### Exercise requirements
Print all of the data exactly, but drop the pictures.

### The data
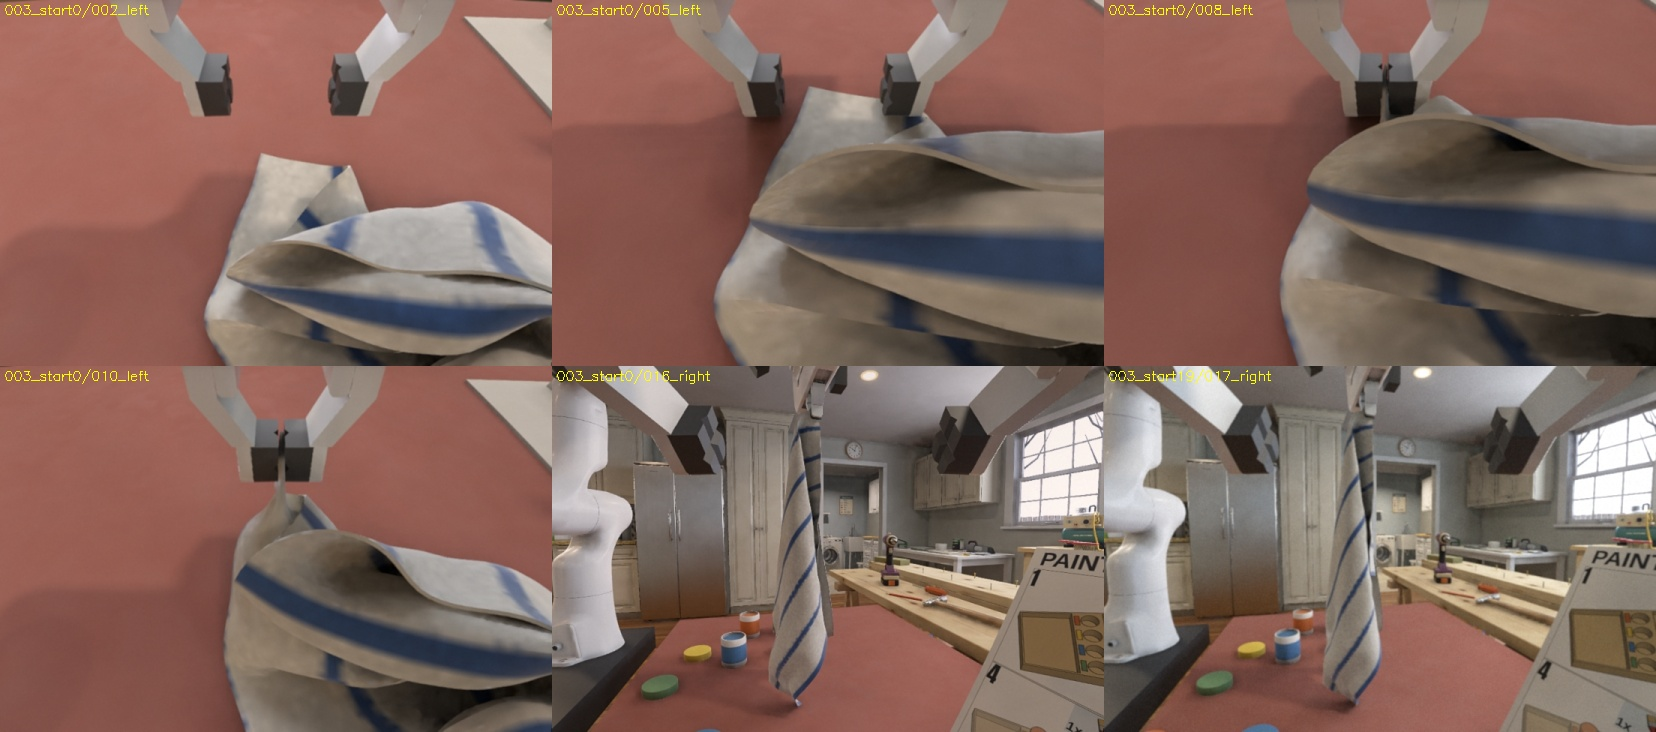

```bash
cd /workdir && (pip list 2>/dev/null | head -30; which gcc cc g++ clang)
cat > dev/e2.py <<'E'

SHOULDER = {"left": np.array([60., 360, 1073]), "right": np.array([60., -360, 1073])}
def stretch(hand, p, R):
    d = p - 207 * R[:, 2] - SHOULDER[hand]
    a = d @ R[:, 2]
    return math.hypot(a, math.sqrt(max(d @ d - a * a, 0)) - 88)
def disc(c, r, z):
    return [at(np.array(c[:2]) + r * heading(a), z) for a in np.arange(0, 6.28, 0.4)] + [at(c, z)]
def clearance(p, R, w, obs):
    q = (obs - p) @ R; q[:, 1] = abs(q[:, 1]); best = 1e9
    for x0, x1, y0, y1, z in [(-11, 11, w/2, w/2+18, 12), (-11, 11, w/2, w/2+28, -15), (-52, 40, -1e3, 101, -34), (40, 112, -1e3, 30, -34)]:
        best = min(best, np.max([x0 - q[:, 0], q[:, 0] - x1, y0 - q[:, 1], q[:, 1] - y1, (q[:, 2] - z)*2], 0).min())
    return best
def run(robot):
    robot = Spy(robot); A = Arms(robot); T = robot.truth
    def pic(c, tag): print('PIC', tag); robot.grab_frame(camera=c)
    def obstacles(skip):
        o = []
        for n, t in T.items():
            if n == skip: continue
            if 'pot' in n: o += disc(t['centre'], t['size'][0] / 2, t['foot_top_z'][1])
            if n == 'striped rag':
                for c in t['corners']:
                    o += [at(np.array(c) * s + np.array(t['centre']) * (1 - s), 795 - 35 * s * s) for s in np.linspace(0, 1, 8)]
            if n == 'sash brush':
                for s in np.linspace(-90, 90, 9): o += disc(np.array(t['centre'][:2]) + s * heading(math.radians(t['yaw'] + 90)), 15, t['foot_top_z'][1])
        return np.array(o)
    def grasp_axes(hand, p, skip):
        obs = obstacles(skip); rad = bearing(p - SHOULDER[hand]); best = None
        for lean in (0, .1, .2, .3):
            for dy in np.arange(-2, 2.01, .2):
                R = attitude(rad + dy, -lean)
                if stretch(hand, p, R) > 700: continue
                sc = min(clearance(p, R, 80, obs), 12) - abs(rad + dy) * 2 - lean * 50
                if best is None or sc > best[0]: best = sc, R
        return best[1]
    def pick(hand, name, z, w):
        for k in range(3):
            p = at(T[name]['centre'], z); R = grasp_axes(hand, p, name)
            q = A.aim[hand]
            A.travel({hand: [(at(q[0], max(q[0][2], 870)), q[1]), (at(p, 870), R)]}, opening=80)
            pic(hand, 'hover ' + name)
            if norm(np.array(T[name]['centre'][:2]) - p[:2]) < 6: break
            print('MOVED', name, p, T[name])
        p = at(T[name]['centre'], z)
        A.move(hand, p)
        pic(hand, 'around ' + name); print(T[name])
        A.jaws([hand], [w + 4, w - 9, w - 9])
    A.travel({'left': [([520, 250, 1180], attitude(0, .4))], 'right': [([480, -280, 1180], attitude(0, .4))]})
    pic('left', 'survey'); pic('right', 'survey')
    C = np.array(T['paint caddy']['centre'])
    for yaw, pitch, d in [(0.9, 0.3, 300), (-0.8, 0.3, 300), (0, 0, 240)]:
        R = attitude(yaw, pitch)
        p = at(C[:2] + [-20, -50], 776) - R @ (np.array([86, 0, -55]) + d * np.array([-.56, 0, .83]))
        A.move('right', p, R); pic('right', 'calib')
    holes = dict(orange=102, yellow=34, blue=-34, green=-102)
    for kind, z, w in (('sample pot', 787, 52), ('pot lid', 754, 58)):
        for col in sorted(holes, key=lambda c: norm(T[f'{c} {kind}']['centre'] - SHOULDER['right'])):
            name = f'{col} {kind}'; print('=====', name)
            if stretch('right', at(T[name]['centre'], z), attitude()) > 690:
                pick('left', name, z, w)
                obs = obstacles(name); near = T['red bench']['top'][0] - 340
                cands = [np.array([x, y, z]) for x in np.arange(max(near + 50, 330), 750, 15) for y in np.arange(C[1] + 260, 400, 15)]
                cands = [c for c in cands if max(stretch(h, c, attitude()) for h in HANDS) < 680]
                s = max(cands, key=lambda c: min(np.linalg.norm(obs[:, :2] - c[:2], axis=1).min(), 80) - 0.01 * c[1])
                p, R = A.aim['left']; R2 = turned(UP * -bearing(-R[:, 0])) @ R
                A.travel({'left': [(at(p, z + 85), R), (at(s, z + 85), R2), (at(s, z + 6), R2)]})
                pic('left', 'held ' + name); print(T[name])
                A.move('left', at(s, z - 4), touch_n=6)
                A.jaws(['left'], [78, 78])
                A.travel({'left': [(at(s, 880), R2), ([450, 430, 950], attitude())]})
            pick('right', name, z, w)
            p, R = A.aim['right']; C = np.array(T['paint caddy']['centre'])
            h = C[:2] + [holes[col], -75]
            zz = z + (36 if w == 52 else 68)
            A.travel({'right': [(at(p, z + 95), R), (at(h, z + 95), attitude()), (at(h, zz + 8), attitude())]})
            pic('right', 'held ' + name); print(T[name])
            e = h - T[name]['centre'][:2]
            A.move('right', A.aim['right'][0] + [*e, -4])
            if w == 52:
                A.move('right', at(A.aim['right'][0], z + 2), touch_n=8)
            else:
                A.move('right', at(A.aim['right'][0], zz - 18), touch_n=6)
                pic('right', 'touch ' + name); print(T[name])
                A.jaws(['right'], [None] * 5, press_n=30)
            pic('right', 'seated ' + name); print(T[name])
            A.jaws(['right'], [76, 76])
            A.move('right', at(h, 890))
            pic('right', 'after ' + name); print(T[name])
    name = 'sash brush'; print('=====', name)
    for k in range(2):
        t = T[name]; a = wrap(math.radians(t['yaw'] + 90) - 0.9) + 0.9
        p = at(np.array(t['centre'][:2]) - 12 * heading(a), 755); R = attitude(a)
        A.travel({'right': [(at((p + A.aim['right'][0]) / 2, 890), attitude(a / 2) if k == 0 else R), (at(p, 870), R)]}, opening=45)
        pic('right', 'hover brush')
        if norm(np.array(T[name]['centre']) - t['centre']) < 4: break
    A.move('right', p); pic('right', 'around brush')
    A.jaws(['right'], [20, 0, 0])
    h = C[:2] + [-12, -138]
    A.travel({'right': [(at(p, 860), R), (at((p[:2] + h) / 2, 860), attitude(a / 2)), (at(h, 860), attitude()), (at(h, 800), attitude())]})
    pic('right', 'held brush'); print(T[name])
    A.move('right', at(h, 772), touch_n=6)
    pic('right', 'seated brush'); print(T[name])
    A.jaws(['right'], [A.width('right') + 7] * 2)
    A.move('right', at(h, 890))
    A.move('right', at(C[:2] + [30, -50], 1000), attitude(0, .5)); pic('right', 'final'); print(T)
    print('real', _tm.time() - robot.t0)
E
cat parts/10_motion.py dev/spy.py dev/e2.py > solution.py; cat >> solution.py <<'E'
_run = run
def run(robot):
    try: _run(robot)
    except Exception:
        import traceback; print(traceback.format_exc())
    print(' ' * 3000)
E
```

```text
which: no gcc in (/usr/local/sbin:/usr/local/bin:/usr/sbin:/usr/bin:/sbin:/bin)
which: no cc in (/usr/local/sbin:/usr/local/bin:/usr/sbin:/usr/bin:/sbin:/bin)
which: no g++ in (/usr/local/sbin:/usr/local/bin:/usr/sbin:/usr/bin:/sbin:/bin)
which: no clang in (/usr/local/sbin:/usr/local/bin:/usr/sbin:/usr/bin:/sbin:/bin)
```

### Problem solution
```bash
cd /workdir && (pip list 2>/dev/null | head -30; which gcc cc g++ clang)
cat > dev/e2.py <<'E'

SHOULDER = {"left": np.array([60., 360, 1073]), "right": np.array([60., -360, 1073])}
def stretch(hand, p, R):
    d = p - 207 * R[:, 2] - SHOULDER[hand]
    a = d @ R[:, 2]
    return math.hypot(a, math.sqrt(max(d @ d - a * a, 0)) - 88)
def disc(c, r, z):
    return [at(np.array(c[:2]) + r * heading(a), z) for a in np.arange(0, 6.28, 0.4)] + [at(c, z)]
def clearance(p, R, w, obs):
    q = (obs - p) @ R; q[:, 1] = abs(q[:, 1]); best = 1e9
    for x0, x1, y0, y1, z in [(-11, 11, w/2, w/2+18, 12), (-11, 11, w/2, w/2+28, -15), (-52, 40, -1e3, 101, -34), (40, 112, -1e3, 30, -34)]:
        best = min(best, np.max([x0 - q[:, 0], q[:, 0] - x1, y0 - q[:, 1], q[:, 1] - y1, (q[:, 2] - z)*2], 0).min())
    return best
def run(robot):
    robot = Spy(robot); A = Arms(robot); T = robot.truth
    def pic(c, tag): print('PIC', tag); robot.grab_frame(camera=c)
    def obstacles(skip):
        o = []
        for n, t in T.items():
            if n == skip: continue
            if 'pot' in n: o += disc(t['centre'], t['size'][0] / 2, t['foot_top_z'][1])
            if n == 'striped rag':
                for c in t['corners']:
                    o += [at(np.array(c) * s + np.array(t['centre']) * (1 - s), 795 - 35 * s * s) for s in np.linspace(0, 1, 8)]
            if n == 'sash brush':
                for s in np.linspace(-90, 90, 9): o += disc(np.array(t['centre'][:2]) + s * heading(math.radians(t['yaw'] + 90)), 15, t['foot_top_z'][1])
        return np.array(o)
    def grasp_axes(hand, p, skip):
        obs = obstacles(skip); rad = bearing(p - SHOULDER[hand]); best = None
        for lean in (0, .1, .2, .3):
            for dy in np.arange(-2, 2.01, .2):
                R = attitude(rad + dy, -lean)
                if stretch(hand, p, R) > 700: continue
                sc = min(clearance(p, R, 80, obs), 12) - abs(rad + dy) * 2 - lean * 50
                if best is None or sc > best[0]: best = sc, R
        return best[1]
    def pick(hand, name, z, w):
        for k in range(3):
            p = at(T[name]['centre'], z); R = grasp_axes(hand, p, name)
            q = A.aim[hand]
            A.travel({hand: [(at(q[0], max(q[0][2], 870)), q[1]), (at(p, 870), R)]}, opening=80)
            pic(hand, 'hover ' + name)
            if norm(np.array(T[name]['centre'][:2]) - p[:2]) < 6: break
            print('MOVED', name, p, T[name])
        p = at(T[name]['centre'], z)
        A.move(hand, p)
        pic(hand, 'around ' + name); print(T[name])
        A.jaws([hand], [w + 4, w - 9, w - 9])
    A.travel({'left': [([520, 250, 1180], attitude(0, .4))], 'right': [([480, -280, 1180], attitude(0, .4))]})
    pic('left', 'survey'); pic('right', 'survey')
    C = np.array(T['paint caddy']['centre'])
    for yaw, pitch, d in [(0.9, 0.3, 300), (-0.8, 0.3, 300), (0, 0, 240)]:
        R = attitude(yaw, pitch)
        p = at(C[:2] + [-20, -50], 776) - R @ (np.array([86, 0, -55]) + d * np.array([-.56, 0, .83]))
        A.move('right', p, R); pic('right', 'calib')
    holes = dict(orange=102, yellow=34, blue=-34, green=-102)
    for kind, z, w in (('sample pot', 787, 52), ('pot lid', 754, 58)):
        for col in sorted(holes, key=lambda c: norm(T[f'{c} {kind}']['centre'] - SHOULDER['right'])):
            name = f'{col} {kind}'; print('=====', name)
            if stretch('right', at(T[name]['centre'], z), attitude()) > 690:
                pick('left', name, z, w)
                obs = obstacles(name); near = T['red bench']['top'][0] - 340
                cands = [np.array([x, y, z]) for x in np.arange(max(near + 50, 330), 750, 15) for y in np.arange(C[1] + 260, 400, 15)]
                cands = [c for c in cands if max(stretch(h, c, attitude()) for h in HANDS) < 680]
                s = max(cands, key=lambda c: min(np.linalg.norm(obs[:, :2] - c[:2], axis=1).min(), 80) - 0.01 * c[1])
                p, R = A.aim['left']; R2 = turned(UP * -bearing(-R[:, 0])) @ R
                A.travel({'left': [(at(p, z + 85), R), (at(s, z + 85), R2), (at(s, z + 6), R2)]})
                pic('left', 'held ' + name); print(T[name])
                A.move('left', at(s, z - 4), touch_n=6)
                A.jaws(['left'], [78, 78])
                A.travel({'left': [(at(s, 880), R2), ([450, 430, 950], attitude())]})
            pick('right', name, z, w)
            p, R = A.aim['right']; C = np.array(T['paint caddy']['centre'])
            h = C[:2] + [holes[col], -75]
            zz = z + (36 if w == 52 else 68)
            A.travel({'right': [(at(p, z + 95), R), (at(h, z + 95), attitude()), (at(h, zz + 8), attitude())]})
            pic('right', 'held ' + name); print(T[name])
            e = h - T[name]['centre'][:2]
            A.move('right', A.aim['right'][0] + [*e, -4])
            if w == 52:
                A.move('right', at(A.aim['right'][0], z + 2), touch_n=8)
            else:
                A.move('right', at(A.aim['right'][0], zz - 18), touch_n=6)
                pic('right', 'touch ' + name); print(T[name])
                A.jaws(['right'], [None] * 5, press_n=30)
            pic('right', 'seated ' + name); print(T[name])
            A.jaws(['right'], [76, 76])
            A.move('right', at(h, 890))
            pic('right', 'after ' + name); print(T[name])
    name = 'sash brush'; print('=====', name)
    for k in range(2):
        t = T[name]; a = wrap(math.radians(t['yaw'] + 90) - 0.9) + 0.9
        p = at(np.array(t['centre'][:2]) - 12 * heading(a), 755); R = attitude(a)
        A.travel({'right': [(at((p + A.aim['right'][0]) / 2, 890), attitude(a / 2) if k == 0 else R), (at(p, 870), R)]}, opening=45)
        pic('right', 'hover brush')
        if norm(np.array(T[name]['centre']) - t['centre']) < 4: break
    A.move('right', p); pic('right', 'around brush')
    A.jaws(['right'], [20, 0, 0])
    h = C[:2] + [-12, -138]
    A.travel({'right': [(at(p, 860), R), (at((p[:2] + h) / 2, 860), attitude(a / 2)), (at(h, 860), attitude()), (at(h, 800), attitude())]})
    pic('right', 'held brush'); print(T[name])
    A.move('right', at(h, 772), touch_n=6)
    pic('right', 'seated brush'); print(T[name])
    A.jaws(['right'], [A.width('right') + 7] * 2)
    A.move('right', at(h, 890))
    A.move('right', at(C[:2] + [30, -50], 1000), attitude(0, .5)); pic('right', 'final'); print(T)
    print('real', _tm.time() - robot.t0)
E
cat parts/10_motion.py dev/spy.py dev/e2.py > solution.py; cat >> solution.py <<'E'
_run = run
def run(robot):
    try: _run(robot)
    except Exception:
        import traceback; print(traceback.format_exc())
    print(' ' * 3000)
E
```

```text
which: no gcc in (/usr/local/sbin:/usr/local/bin:/usr/sbin:/usr/bin:/sbin:/bin)
which: no cc in (/usr/local/sbin:/usr/local/bin:/usr/sbin:/usr/bin:/sbin:/bin)
which: no g++ in (/usr/local/sbin:/usr/local/bin:/usr/sbin:/usr/bin:/sbin:/bin)
which: no clang in (/usr/local/sbin:/usr/local/bin:/usr/sbin:/usr/bin:/sbin:/bin)
```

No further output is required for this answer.